Cazando moscas (II).


         A veces me gusta mirar fijamente al segundero del reloj, he descubierto que si uno se concentra lo suficiente puede hacer que cada segundo sea más largo. Claro que esto sólo lo percibe el que esté atento a las manecillas. Y también algunas personas con espirales en la cabeza, pero eso es otra historia.

         Cualquiera podría pensar que esto no es más que perder el tiempo, que de ningún modo se ahorra al estirarlo, y están en lo cierto. Pero yo creo que a veces es bueno perder un poco el tiempo, pararse a respirar mientras escuchas el infinito infinito tic-tac y darse cuenta de que todo está ahí, flotando en yo qué sé qué, algo como un gran útero cósmico en el que impera el silencio por encima de todo lo demás.

         Calogero me dijo un día que sólo oyes el tic-tac de los relojes cuando no estás haciendo nada, precisamente para recordártelo y despiertes de ese dulce ensimismamiento y a otra cosa. Creo que fue en noviembre, cuando yo estaba tan delgado que hasta se me marcaban los síndromes bajo la piel como si fuesen huesecillos perdidos. Bebíamos ron.

         Aún no tengo claro del todo qué es perder el tiempo, porque los momentos más felices de mi vida siempre han sido cuando, según la moralidad o llamadlo sentido común moderno, perdía el tiempo. Tal vez yo sea un soñador, aunque me gusta pensar que todo el mundo lo es a su manera.

         Para que todo esto suceda, desde luego, hace falta estar bien concentrado en nada. Y a veces es difícil de veras, ya sea por unos finos tabiques que escupen todas las malas vibraciones vecinales o por uno de esos enanos que habitan los grifos antiguos y se dedican a tocar música de cañerías —a veces este género tiene su gracia, pero por lo general suele ser monótono e irritante—. Todo son etapas.

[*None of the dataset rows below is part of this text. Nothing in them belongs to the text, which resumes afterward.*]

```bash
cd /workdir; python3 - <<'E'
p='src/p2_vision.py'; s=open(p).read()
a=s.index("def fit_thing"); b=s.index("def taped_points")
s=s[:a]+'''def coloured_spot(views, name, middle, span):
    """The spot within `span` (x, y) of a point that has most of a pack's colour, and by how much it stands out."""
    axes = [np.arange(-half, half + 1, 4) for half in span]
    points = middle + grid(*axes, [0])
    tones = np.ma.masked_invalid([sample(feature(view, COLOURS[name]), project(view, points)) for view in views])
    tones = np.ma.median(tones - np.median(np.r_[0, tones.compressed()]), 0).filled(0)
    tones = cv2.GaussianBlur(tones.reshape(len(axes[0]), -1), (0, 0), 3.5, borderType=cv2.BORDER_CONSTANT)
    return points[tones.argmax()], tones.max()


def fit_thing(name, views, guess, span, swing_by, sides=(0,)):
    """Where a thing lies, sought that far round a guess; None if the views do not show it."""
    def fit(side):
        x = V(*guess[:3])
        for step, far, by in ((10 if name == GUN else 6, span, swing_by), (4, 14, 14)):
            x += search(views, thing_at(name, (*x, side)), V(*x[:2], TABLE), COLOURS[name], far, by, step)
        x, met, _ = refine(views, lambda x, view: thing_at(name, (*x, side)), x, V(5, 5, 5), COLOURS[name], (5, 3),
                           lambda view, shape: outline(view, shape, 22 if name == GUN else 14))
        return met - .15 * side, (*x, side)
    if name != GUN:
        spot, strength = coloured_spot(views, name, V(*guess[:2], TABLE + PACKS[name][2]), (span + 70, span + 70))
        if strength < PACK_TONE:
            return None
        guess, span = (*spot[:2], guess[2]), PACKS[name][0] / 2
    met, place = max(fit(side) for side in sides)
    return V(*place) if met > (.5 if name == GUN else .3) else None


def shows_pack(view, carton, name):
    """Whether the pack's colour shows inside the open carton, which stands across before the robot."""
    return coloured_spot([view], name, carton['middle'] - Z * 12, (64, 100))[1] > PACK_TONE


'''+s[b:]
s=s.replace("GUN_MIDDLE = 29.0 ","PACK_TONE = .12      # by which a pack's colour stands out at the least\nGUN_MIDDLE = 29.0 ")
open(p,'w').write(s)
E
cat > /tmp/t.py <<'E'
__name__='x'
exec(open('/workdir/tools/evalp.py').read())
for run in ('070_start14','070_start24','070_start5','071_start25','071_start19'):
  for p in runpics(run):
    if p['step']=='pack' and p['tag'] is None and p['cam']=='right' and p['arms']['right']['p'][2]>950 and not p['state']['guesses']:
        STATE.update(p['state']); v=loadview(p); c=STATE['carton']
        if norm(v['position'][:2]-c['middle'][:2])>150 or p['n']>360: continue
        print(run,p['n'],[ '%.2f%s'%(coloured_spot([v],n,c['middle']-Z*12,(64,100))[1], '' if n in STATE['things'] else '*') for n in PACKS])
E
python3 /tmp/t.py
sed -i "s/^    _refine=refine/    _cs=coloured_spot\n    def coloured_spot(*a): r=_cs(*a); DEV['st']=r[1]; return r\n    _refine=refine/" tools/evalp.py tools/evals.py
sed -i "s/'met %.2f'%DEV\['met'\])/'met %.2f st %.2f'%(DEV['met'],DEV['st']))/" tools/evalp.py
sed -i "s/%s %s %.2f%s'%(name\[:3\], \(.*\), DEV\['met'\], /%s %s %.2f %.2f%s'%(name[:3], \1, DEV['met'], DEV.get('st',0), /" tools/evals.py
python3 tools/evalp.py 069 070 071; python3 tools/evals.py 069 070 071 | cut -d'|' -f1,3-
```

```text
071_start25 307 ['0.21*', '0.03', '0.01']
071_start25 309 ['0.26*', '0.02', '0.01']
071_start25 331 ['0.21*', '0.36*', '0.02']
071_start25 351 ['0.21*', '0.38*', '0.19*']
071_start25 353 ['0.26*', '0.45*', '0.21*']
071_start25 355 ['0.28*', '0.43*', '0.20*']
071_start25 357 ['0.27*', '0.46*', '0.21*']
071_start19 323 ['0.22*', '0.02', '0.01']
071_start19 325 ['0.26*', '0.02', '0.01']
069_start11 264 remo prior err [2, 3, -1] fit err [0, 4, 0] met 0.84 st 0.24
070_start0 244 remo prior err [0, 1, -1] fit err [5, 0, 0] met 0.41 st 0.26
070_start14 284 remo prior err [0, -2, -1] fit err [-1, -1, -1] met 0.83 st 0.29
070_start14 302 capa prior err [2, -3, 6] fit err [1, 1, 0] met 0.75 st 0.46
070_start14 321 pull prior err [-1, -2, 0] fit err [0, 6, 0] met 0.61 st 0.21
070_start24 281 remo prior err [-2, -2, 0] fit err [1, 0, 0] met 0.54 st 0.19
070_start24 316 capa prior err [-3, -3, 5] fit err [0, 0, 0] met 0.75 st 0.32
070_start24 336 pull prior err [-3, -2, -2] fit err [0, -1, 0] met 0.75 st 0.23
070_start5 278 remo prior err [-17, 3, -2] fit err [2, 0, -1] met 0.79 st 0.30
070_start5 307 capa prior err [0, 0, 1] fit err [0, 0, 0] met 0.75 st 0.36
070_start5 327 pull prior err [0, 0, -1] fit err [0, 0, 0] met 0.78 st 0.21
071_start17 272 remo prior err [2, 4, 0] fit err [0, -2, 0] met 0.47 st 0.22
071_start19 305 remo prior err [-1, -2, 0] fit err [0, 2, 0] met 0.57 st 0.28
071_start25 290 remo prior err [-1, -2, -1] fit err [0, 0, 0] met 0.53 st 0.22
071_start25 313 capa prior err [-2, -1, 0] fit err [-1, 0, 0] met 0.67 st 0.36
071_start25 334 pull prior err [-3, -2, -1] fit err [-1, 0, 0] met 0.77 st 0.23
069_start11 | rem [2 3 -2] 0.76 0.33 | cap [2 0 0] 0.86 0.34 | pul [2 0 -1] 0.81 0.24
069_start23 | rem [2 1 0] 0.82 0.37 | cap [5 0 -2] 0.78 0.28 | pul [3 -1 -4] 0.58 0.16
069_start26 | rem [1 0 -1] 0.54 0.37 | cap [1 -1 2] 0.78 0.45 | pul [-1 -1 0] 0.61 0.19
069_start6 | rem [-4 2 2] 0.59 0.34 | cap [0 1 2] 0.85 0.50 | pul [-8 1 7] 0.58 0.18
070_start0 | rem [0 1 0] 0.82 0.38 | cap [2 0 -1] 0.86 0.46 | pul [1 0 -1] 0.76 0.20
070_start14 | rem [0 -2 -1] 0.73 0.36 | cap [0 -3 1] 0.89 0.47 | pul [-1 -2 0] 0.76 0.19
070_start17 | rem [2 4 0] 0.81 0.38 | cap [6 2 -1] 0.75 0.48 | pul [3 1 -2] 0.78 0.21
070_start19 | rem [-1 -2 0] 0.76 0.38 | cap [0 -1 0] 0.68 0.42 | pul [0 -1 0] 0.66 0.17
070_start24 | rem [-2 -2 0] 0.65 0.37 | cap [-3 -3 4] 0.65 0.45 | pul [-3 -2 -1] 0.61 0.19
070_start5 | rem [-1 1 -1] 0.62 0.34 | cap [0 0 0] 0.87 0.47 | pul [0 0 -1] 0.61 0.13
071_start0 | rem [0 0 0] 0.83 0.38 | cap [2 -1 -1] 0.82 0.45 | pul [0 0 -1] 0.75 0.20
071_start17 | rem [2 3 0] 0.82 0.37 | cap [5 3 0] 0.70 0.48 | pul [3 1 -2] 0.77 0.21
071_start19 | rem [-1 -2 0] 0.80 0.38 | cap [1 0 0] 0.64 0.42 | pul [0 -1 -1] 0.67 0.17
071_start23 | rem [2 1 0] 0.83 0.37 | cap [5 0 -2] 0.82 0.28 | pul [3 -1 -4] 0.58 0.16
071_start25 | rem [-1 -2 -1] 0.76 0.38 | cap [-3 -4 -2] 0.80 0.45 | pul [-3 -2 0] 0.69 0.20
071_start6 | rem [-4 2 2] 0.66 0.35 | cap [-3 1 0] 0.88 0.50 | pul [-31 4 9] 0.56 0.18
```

         Supongo que perder el tiempo es estar aburrido, sea lo que sea lo que se esté haciendo. Amigo, si te aburres en el trabajo, entonces es que estás perdiendo el tiempo.

         Bueno, eso me parece a mí, pero ¿qué sé yo?

Wassily Kandinsky.

         

14.2.13

Respira.


Qué bonito ye este estanque en el que arrojamos flores entre los nenúfares haciendo que las doradas carpas se agiten sorprendidas y bailoteen en las floridas aguas.

Tal vez pase por Salt Cave City, pero sólo de paso. Tengo muchos asuntos pendientes. Entiéndelo. Es la ciudad de mis amores y ahora tengo algo de prisa.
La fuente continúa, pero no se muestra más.